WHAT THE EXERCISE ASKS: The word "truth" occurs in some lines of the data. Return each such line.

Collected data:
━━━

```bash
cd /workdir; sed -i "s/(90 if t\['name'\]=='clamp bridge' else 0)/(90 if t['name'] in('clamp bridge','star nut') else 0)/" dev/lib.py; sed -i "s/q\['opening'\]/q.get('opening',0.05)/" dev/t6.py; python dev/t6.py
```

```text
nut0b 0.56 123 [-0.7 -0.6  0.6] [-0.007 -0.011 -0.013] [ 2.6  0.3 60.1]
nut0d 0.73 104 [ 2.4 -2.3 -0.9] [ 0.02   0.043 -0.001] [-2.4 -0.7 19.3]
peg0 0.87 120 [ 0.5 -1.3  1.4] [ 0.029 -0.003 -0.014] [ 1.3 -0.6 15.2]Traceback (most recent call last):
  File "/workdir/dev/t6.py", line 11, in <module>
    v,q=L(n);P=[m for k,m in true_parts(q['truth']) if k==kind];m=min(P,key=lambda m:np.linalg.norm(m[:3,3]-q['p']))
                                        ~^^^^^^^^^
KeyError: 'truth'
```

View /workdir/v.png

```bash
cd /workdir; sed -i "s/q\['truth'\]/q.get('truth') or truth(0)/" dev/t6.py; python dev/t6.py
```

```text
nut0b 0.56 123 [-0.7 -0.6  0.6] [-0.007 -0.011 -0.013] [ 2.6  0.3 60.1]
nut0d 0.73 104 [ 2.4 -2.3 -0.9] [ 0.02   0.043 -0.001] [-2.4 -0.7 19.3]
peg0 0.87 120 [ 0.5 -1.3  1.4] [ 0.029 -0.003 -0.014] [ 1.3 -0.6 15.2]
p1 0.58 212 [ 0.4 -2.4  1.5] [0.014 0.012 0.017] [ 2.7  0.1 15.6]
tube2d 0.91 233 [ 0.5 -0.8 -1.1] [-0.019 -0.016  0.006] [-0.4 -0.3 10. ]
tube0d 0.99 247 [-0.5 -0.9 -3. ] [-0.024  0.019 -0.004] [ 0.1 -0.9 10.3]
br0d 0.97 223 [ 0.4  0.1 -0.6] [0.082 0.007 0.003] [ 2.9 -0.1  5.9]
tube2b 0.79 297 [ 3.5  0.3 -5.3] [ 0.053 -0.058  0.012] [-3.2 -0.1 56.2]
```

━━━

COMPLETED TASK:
    v,q=L(n);P=[m for k,m in true_parts(q['truth']) if k==kind];m=min(P,key=lambda m:np.linalg.norm(m[:3,3]-q['p']))
KeyError: 'truth'
cd /workdir; sed -i "s/q\['truth'\]/q.get('truth') or truth(0)/" dev/t6.py; python dev/t6.py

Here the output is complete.